Motorists Mutual Insurance Co. v. Richmond

ISSUE: Whether the appellees (persons) had an insurable interest in the insured property at the time of insurance of the policy and the time of the loss.

RULE: In general, it is well-settled law that a person has an insurable interest in the subject matter insured where he has such a relation or connection with, or concern in, such subject matter that he will derive pecuniary benefit or advantage from its preservation, or will suffer pecuniary loss or damage from its destruction, termination, or injury by the happening if the event insured against.

APPLICATION: Since a certain date in time, once a person is deceased and survivor takes over title, who would be in possession of and has exercised dominion over the property. By paying all the taxes, keeping the property insured and making all repairs; also no suggestion of fraud or  additional assumed any risk it did not intend to assume when it issued the policy by the insurance provider.

CONCLUSION: Offspring and survivors as their guarding were fully entitled to use and dominion over the premises.

Johnson v.
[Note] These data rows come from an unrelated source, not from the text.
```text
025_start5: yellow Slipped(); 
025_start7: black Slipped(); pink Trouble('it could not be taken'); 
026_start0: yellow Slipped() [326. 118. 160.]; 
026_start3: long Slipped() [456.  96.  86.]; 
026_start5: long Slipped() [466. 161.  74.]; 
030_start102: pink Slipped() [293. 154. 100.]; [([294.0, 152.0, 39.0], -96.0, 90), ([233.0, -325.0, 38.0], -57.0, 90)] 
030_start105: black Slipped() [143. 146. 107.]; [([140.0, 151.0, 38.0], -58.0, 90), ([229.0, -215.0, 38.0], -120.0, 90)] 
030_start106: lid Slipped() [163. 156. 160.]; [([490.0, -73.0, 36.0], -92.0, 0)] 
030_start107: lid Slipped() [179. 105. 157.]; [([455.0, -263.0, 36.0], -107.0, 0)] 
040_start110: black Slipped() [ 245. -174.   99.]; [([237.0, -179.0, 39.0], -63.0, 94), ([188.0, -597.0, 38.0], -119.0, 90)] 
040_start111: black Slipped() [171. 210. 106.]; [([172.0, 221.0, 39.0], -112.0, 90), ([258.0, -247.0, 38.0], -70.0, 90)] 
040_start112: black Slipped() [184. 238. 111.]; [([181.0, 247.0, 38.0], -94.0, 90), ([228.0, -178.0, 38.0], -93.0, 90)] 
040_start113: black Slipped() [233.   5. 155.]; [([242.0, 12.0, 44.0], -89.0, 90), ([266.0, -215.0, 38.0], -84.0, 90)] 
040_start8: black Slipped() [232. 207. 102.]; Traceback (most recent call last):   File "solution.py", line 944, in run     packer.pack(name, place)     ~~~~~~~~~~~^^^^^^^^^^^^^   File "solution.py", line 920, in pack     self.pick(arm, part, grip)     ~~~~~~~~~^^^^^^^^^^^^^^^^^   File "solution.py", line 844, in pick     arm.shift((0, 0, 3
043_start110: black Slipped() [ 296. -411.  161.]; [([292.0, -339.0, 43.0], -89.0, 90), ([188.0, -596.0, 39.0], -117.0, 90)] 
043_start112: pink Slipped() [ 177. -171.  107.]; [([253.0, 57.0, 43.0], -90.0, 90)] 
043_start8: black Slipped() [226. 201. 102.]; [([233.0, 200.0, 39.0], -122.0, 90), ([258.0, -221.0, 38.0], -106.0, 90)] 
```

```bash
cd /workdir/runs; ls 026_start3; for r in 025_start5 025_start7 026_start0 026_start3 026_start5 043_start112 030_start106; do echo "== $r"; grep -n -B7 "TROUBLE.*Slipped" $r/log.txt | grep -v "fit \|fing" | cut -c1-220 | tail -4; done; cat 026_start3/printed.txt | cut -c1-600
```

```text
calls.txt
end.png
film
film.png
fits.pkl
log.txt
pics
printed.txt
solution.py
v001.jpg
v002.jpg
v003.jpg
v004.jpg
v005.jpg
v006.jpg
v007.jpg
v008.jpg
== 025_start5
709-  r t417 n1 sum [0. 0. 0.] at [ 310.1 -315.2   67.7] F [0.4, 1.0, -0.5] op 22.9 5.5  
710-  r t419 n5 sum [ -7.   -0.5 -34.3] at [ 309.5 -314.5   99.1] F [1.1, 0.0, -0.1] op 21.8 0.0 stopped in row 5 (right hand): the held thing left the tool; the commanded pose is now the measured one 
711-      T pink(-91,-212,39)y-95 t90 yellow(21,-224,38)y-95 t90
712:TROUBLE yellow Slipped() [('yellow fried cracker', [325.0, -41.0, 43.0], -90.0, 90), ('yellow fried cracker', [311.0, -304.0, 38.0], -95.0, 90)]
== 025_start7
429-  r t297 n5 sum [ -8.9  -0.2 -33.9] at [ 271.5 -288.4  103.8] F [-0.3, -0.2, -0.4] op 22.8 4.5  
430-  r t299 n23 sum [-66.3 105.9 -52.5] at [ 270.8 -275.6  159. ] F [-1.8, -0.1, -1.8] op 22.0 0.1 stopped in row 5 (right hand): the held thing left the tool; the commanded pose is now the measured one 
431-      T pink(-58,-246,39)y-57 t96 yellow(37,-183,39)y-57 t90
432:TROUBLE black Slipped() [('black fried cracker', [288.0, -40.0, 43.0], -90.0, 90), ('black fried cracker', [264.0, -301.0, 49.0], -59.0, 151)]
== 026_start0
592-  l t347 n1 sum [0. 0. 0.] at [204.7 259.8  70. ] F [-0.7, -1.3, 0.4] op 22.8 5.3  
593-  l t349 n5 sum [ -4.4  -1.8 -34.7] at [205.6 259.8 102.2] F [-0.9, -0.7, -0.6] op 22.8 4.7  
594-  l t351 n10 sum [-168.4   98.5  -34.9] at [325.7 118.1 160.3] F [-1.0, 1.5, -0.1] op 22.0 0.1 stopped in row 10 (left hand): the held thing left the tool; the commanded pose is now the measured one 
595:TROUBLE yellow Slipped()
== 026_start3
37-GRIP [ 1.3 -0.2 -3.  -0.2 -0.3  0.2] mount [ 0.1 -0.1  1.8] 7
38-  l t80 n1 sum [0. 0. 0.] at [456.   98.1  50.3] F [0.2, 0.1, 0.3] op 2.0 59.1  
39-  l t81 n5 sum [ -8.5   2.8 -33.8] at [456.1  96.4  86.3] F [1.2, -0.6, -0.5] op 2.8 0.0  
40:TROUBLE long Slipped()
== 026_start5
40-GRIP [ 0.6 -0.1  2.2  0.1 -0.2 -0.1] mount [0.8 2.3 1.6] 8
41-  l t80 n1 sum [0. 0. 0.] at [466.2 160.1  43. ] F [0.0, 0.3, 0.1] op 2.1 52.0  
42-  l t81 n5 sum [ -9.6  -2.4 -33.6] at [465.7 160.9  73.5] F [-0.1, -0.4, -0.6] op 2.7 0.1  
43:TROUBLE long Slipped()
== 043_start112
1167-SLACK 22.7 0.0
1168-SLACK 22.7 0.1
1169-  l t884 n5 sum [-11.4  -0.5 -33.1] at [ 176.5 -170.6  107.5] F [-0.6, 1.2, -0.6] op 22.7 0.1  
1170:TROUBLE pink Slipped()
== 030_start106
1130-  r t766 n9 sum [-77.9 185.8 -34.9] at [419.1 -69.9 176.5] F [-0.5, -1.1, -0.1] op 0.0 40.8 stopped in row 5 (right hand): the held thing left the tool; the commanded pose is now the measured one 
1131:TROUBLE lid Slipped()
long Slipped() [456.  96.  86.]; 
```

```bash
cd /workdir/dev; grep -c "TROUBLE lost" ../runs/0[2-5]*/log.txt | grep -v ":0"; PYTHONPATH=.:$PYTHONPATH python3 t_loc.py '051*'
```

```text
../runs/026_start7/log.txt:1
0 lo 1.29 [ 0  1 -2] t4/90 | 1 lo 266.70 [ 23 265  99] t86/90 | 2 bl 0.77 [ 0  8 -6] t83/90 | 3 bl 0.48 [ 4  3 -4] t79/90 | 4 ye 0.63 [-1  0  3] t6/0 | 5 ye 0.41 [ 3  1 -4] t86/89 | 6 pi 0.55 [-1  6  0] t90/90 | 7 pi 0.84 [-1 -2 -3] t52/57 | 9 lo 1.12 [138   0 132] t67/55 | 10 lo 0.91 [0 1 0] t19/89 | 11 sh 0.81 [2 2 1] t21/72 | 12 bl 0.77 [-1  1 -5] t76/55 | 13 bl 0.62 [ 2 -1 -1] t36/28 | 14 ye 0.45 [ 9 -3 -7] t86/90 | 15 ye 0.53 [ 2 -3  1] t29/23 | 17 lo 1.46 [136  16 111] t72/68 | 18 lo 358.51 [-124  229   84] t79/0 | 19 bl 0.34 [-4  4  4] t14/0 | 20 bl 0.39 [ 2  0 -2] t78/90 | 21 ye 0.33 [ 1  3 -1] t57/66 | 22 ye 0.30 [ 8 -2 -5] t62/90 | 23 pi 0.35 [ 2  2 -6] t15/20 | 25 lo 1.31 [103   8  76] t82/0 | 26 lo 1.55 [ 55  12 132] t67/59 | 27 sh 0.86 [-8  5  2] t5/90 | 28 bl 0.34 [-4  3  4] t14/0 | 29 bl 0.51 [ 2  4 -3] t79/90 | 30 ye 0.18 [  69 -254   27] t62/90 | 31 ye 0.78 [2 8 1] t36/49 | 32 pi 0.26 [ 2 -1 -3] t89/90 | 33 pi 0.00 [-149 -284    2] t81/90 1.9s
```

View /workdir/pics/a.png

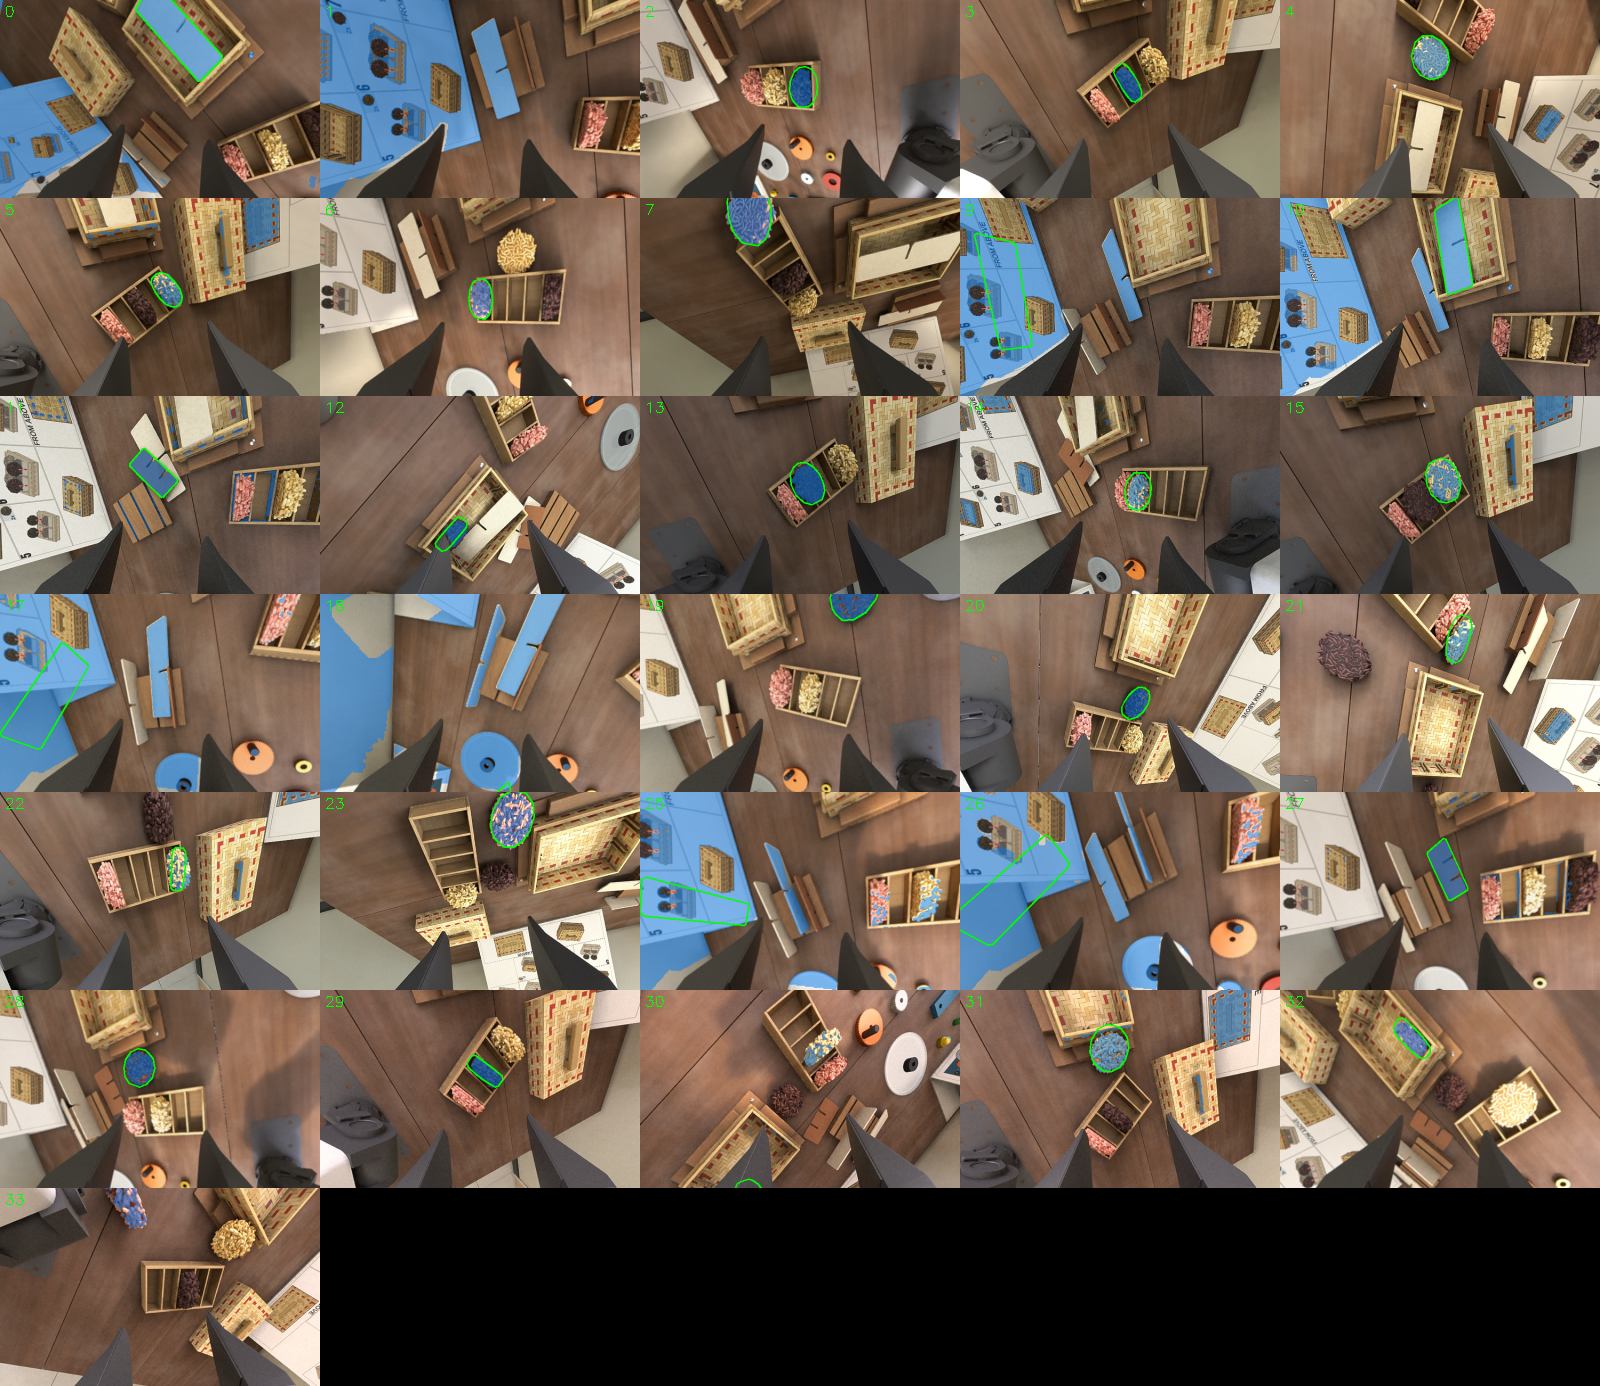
Ramsey

ISSUE: Whether the court would find that the erroneous description in the deed should be reformed, and persons had no interest in the real property because there has been a total lack of consideration.

RULE: Inadequacy of consideration is not a ground for setting aside a voluntary conveyance, also held that a deed will not be invalid for uncertainty of description if a proper description is furnished by reference to another instrument.

A deed is inoperative unless there has been delivery to the grantee and an essential element of a valid delivery is the granter’s intention to pass title immediately, thus giving up dominion and control of the property.

APPLICATION: A presumption of delivery of a deed attaches when the deed is recorded, that presumption may be debuted by other factors pertaining to the deed.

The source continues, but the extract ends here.